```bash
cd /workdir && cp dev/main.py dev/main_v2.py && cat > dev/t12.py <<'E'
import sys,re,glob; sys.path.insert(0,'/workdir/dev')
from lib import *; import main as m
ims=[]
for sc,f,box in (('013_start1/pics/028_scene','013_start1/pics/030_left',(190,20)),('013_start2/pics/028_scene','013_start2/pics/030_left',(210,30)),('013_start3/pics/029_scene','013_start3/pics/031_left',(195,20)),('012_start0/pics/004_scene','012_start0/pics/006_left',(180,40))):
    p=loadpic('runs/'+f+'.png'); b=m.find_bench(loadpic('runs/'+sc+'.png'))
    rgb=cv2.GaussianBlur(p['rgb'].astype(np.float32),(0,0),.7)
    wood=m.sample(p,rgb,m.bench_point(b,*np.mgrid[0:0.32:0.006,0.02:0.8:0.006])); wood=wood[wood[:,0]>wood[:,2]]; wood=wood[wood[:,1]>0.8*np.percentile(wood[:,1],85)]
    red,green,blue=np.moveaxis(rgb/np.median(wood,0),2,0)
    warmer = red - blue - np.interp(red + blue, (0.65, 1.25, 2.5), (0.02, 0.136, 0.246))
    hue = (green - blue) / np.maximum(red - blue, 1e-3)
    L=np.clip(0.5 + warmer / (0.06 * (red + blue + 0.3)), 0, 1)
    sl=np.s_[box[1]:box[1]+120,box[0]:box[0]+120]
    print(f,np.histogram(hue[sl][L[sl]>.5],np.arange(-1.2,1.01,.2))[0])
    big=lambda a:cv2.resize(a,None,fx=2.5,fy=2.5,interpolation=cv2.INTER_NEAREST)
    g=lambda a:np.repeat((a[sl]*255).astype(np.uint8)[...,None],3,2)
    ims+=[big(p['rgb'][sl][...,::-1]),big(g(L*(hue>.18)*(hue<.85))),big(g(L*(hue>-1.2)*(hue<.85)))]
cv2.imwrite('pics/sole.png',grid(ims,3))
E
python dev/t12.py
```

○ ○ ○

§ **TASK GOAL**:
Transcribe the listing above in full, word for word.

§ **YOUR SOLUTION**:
```bash
cd /workdir && cp dev/main.py dev/main_v2.py && cat > dev/t12.py <<'E'
import sys,re,glob; sys.path.insert(0,'/workdir/dev')
from lib import *; import main as m
ims=[]
for sc,f,box in (('013_start1/pics/028_scene','013_start1/pics/030_left',(190,20)),('013_start2/pics/028_scene','013_start2/pics/030_left',(210,30)),('013_start3/pics/029_scene','013_start3/pics/031_left',(195,20)),('012_start0/pics/004_scene','012_start0/pics/006_left',(180,40))):
    p=loadpic('runs/'+f+'.png'); b=m.find_bench(loadpic('runs/'+sc+'.png'))
    rgb=cv2.GaussianBlur(p['rgb'].astype(np.float32),(0,0),.7)
    wood=m.sample(p,rgb,m.bench_point(b,*np.mgrid[0:0.32:0.006,0.02:0.8:0.006])); wood=wood[wood[:,0]>wood[:,2]]; wood=wood[wood[:,1]>0.8*np.percentile(wood[:,1],85)]
    red,green,blue=np.moveaxis(rgb/np.median(wood,0),2,0)
    warmer = red - blue - np.interp(red + blue, (0.65, 1.25, 2.5), (0.02, 0.136, 0.246))
    hue = (green - blue) / np.maximum(red - blue, 1e-3)
    L=np.clip(0.5 + warmer / (0.06 * (red + blue + 0.3)), 0, 1)
    sl=np.s_[box[1]:box[1]+120,box[0]:box[0]+120]
    print(f,np.histogram(hue[sl][L[sl]>.5],np.arange(-1.2,1.01,.2))[0])
    big=lambda a:cv2.resize(a,None,fx=2.5,fy=2.5,interpolation=cv2.INTER_NEAREST)
    g=lambda a:np.repeat((a[sl]*255).astype(np.uint8)[...,None],3,2)
    ims+=[big(p['rgb'][sl][...,::-1]),big(g(L*(hue>.18)*(hue<.85))),big(g(L*(hue>-1.2)*(hue<.85)))]
cv2.imwrite('pics/sole.png',grid(ims,3))
E
python dev/t12.py
```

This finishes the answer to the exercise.